October 14, 2002|ROBERT W. WELKOS

When you're not Disney, marketing a family film can be tricky. Just ask Tag Entertainment's Jonathan Bogner and Steve Austin, producers of "Hansel & Gretel," an independent, live-action movie opening Friday in Los Angeles and five other U.S. cities.

With a target audience of children 6 to 11, the filmmakers came up with a novel promotion to reach kids in school.

They struck a deal with the L.A. County Sheriff's Department whereby deputies who regularly visit some 220 area schools to conduct their STAR (Success Through Awareness Resistance) after-school anti-drug classes, also hand out free "Hansel & Gretel" pencils and movie fliers. In return, the producers are donating a new Chrysler PT Cruiser to the STAR program.

Tag Entertainment is also offering to donate $1 to each local PTA for every "Hansel & Gretel" ticket stub that children and their families return to their schools.

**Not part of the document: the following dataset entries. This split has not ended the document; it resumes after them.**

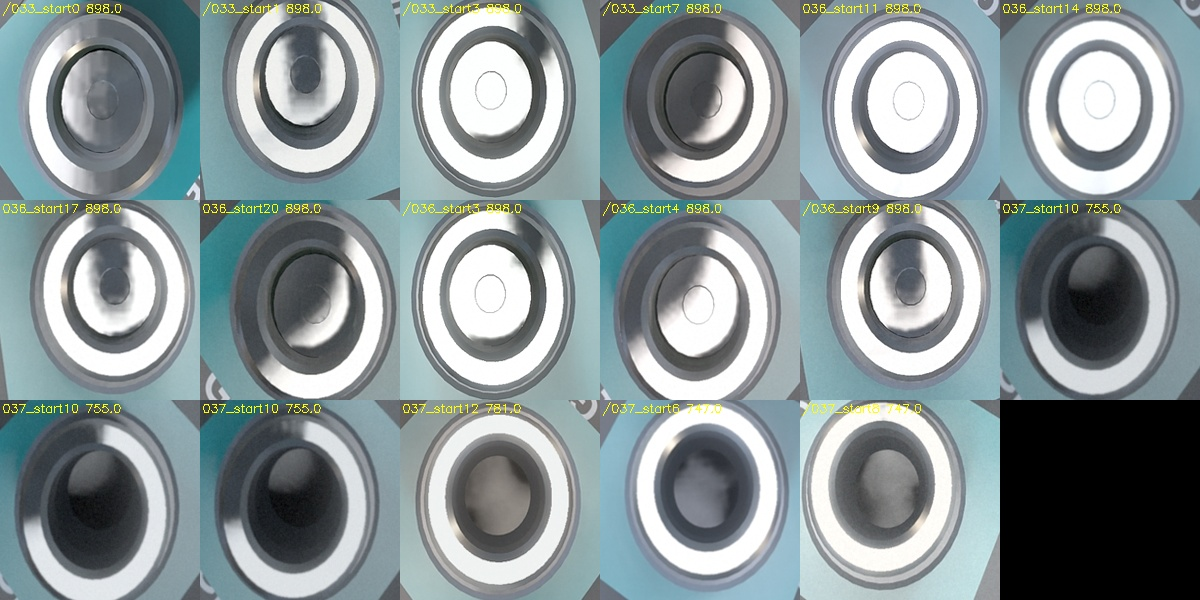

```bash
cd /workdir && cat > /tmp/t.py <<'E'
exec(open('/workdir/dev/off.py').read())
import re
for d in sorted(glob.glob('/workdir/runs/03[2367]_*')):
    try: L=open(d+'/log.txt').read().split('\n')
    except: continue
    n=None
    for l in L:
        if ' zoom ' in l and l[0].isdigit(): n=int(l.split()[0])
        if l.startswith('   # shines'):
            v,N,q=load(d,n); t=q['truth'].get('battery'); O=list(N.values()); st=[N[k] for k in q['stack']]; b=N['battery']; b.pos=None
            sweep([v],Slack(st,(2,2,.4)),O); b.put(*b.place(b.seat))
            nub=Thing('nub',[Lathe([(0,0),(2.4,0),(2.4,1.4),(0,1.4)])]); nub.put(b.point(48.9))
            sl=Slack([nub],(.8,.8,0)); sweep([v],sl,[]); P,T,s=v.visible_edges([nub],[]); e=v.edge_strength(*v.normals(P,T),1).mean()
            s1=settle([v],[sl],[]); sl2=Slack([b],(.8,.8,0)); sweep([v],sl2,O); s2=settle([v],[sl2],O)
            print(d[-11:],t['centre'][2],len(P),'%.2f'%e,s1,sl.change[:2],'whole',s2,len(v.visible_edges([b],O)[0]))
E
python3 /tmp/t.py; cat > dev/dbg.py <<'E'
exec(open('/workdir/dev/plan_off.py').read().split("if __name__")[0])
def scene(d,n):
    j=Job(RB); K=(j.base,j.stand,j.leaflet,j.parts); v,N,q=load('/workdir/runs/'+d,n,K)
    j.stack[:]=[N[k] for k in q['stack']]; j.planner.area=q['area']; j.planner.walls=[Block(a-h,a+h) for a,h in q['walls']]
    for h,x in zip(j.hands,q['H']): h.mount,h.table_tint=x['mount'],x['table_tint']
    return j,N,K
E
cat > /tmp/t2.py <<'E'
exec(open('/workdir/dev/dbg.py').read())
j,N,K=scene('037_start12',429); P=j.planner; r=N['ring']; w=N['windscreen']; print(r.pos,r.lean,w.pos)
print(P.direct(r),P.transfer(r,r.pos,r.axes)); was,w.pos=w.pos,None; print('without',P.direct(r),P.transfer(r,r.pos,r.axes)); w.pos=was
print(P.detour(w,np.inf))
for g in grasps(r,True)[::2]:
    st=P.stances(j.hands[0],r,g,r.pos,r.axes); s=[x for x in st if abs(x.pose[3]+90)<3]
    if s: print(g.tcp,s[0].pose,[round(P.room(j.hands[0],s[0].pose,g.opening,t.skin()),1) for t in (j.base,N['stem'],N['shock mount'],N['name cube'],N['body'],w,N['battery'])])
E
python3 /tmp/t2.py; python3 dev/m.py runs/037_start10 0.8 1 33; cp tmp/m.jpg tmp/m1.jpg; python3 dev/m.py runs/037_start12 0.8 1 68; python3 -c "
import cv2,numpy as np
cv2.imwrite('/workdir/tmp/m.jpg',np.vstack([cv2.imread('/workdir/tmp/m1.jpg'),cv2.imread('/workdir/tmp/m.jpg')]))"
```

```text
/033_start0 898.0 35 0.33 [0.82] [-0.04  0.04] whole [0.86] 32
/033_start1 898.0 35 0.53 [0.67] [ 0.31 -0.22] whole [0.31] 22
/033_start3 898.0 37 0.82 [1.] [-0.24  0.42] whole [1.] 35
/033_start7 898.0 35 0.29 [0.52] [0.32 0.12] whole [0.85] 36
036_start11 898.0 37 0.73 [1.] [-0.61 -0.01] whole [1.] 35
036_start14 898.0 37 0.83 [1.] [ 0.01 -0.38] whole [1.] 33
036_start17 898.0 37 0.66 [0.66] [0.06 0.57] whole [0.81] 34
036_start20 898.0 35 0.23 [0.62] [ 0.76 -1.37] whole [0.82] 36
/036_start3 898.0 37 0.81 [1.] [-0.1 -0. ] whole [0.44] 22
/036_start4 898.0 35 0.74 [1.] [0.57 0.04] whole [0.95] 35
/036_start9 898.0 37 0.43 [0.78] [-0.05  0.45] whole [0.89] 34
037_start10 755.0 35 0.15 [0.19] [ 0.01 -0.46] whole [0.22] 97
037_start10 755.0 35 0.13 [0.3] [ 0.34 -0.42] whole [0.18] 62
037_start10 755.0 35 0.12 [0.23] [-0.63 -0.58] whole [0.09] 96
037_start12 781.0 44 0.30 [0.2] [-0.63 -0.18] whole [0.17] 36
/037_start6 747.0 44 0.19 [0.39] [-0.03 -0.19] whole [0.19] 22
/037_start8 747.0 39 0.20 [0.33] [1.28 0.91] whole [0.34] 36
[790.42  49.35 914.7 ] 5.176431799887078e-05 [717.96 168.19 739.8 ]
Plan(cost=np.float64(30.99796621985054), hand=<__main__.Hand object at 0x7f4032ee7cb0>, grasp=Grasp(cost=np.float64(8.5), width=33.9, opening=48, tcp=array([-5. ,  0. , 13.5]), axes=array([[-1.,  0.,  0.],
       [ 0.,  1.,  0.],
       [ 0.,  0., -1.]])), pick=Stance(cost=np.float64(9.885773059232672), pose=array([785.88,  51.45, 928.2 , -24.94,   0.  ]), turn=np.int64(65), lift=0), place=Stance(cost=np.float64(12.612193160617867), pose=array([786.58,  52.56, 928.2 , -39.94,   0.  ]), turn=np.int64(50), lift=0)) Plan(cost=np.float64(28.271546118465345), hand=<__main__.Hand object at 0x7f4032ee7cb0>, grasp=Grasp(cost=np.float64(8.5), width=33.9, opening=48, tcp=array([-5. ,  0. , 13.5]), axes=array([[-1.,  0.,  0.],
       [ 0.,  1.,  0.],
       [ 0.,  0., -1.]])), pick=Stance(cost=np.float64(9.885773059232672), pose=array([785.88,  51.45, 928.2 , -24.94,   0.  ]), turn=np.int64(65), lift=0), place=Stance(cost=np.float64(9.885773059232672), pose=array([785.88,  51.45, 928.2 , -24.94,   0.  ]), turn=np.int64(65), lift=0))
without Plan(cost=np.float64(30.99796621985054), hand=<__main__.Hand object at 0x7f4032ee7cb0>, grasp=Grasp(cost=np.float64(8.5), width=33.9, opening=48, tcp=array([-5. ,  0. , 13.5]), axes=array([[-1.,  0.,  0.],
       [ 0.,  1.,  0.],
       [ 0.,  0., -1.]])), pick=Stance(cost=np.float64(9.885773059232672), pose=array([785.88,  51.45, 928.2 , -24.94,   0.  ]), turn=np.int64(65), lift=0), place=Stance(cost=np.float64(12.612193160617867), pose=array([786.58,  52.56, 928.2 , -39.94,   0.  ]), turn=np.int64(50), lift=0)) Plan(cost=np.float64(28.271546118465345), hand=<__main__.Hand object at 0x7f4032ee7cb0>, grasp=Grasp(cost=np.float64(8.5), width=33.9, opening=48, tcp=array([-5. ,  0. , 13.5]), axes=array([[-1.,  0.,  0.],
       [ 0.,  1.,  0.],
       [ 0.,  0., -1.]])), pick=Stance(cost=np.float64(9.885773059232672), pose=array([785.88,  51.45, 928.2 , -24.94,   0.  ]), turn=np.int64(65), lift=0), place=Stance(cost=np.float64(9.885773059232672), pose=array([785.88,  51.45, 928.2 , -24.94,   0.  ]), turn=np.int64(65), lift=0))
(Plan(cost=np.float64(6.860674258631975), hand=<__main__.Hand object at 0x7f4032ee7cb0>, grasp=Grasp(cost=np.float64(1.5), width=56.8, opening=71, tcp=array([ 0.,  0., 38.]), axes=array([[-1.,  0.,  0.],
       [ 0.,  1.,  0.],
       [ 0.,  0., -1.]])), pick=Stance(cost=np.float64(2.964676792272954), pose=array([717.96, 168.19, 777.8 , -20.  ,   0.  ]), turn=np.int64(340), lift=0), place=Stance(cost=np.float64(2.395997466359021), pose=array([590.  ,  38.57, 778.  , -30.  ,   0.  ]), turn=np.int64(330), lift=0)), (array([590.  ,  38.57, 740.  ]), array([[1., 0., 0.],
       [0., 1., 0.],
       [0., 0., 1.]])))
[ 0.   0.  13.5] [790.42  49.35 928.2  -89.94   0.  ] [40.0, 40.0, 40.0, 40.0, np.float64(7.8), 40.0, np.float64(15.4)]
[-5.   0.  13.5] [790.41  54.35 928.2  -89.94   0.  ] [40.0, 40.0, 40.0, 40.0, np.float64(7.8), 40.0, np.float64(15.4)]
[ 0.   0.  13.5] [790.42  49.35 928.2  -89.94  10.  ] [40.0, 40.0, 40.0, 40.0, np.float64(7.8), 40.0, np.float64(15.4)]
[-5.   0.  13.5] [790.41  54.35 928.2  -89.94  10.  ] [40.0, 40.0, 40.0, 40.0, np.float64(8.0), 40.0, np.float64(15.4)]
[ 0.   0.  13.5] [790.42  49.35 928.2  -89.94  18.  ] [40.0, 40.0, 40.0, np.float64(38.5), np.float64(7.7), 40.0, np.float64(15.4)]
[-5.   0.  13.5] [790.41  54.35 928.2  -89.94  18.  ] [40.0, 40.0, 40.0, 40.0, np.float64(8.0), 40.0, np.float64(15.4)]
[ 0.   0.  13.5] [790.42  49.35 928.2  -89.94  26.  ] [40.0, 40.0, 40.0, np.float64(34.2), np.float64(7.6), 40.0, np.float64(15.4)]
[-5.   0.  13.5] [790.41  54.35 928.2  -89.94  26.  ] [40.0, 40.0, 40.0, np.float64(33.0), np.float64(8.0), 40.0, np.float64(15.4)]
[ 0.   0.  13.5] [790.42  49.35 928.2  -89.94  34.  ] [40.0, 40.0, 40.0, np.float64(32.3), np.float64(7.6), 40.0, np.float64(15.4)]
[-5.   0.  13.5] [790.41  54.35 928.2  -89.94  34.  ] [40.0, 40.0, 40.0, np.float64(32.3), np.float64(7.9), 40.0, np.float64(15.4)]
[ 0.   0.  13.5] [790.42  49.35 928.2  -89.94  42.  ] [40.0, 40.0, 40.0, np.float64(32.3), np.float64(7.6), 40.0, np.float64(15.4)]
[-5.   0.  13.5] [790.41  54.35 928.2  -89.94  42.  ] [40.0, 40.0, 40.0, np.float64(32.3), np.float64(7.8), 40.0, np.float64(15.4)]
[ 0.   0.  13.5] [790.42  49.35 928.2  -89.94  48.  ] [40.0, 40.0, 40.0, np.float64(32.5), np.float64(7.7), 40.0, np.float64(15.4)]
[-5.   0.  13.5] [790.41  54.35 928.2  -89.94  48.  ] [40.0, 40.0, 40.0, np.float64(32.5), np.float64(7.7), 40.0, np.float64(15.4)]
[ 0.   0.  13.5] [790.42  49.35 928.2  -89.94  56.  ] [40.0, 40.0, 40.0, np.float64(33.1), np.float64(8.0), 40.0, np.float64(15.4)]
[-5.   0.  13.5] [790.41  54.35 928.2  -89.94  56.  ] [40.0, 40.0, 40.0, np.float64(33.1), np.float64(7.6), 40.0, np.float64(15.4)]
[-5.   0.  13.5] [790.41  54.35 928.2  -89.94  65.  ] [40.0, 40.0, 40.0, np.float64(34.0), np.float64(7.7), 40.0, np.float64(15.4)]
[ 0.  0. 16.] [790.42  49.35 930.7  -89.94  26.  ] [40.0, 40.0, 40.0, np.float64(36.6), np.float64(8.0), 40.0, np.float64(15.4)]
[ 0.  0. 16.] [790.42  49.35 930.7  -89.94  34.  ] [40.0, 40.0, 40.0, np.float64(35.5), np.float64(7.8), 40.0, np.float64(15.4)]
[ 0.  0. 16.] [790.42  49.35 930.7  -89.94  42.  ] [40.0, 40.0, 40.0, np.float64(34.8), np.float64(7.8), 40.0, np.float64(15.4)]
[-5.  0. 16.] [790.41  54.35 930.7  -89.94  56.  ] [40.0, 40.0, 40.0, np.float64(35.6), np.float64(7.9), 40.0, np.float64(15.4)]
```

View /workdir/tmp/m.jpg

At the same time, the company has forged promotional ties with such retail outlets as Krispy Kreme doughnuts, Mrs. Fields Cookies and Rite Aid stores. Bogner said Krispy Kreme, for example, will give a free doughnut to any child who comes in with an A on his report card.

Bogner describes the film as a "fractured fairy tale" based on the classic story by the Brothers Grimm but with contemporary dialogue. "Everyone is familiar with the evil stepmother taking the kids to the forest and abandoning them," Bogner said. "In our version, the stepmother is captured by a troll and, as punishment, is forced to watch reruns of 'Designing Women.' "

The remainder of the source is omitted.